While you might not think much of Leonardo Da Vinci outside of his paintings it seems even now we are learning more and more about him. A neuroscientist from the City University of London might have uncovered something quite interesting about the famous painter.

An analysis of Renaissance artwork seems to suggest that Da Vinci might have had something known as exotropia. This impaired his depth perception and could have allowed him to switch between two-dimensional and three-dimensional vision. For those who do not know, exotropia is something that causes one of the eyes to be turned outwards. It is thought that several other famous painters also had this condition.

The abstract of these findings goes as follows:

Importance – Strabismus is a binocular vision disorder characterized by the partial or complete inability to maintain eye alignment on the object that is the target of fixation, usually accompanied by suppression of the deviating eye and consequent 2-dimensional monocular vision.
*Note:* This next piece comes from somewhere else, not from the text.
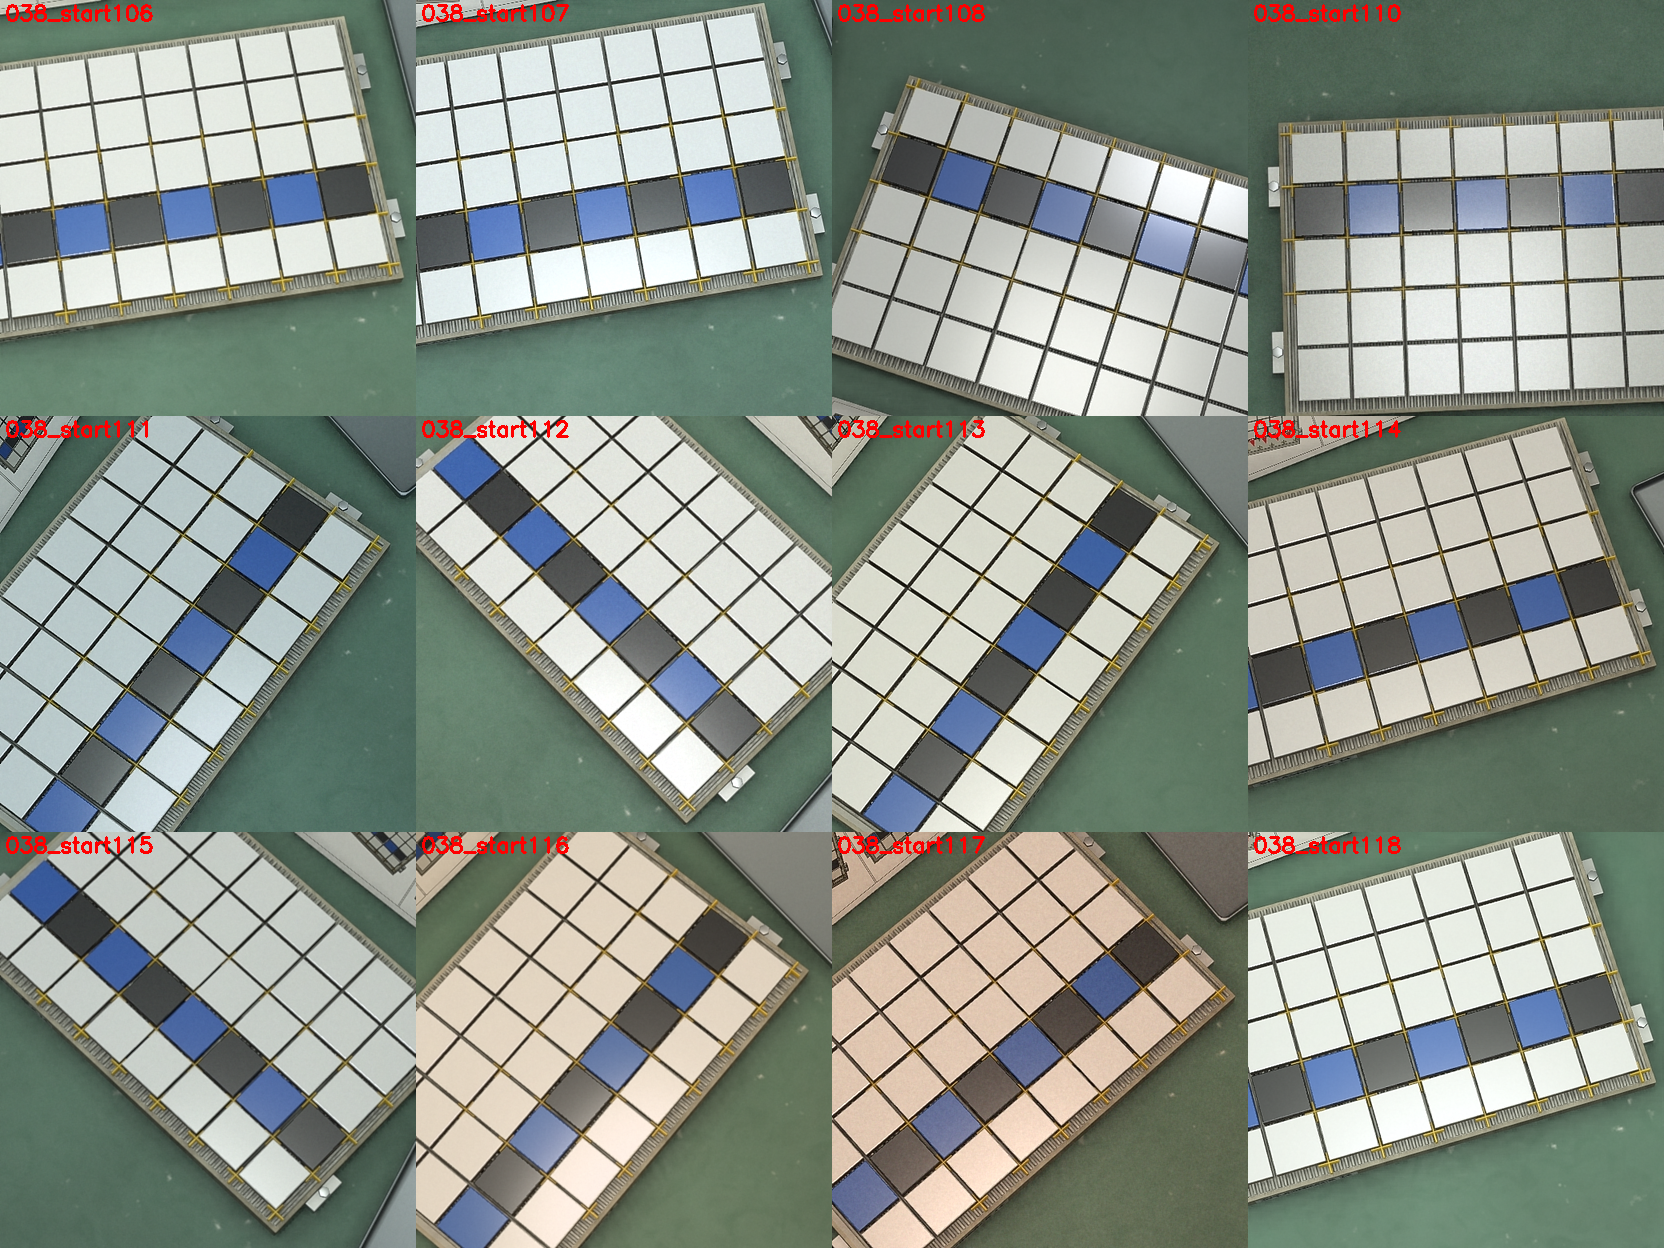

This cue has been used to infer the presence of strabismus in a substantial number of famous artists.

Objective – To provide evidence that Leonardo da Vinci had strabismus.

Design, Setting, and Participants – In exotropia, the divergent eye alignment is typically manifested as an outward shift in the locations of the pupils within the eyelid aperture. The condition was assessed by fitting circles and ellipses to the pupils, irises, and eyelid apertures images identified as portraits of Leonardo da Vinci and measuring their relative positions.

Main Outcomes and Measures – Geometric angle of alignment of depicted eyes.

Results – This study assesses 6 candidate images, including 2 sculptures, 2 oil paintings, and 2 drawings. The mean relative alignments of the pupils in the eyelid apertures (where divergence is indicated by negative numbers) showed estimates of −13.2° in David, −8.6° in Salvator Mundi, −9.1° in Young John the Baptist, −12.5° in Young Warrior, 5.9° in Vitruvian Man, and −8.3° in an elderly self-portrait. These findings are consistent with exotropia (t5 = 2.69; P = .04, 2-tailed).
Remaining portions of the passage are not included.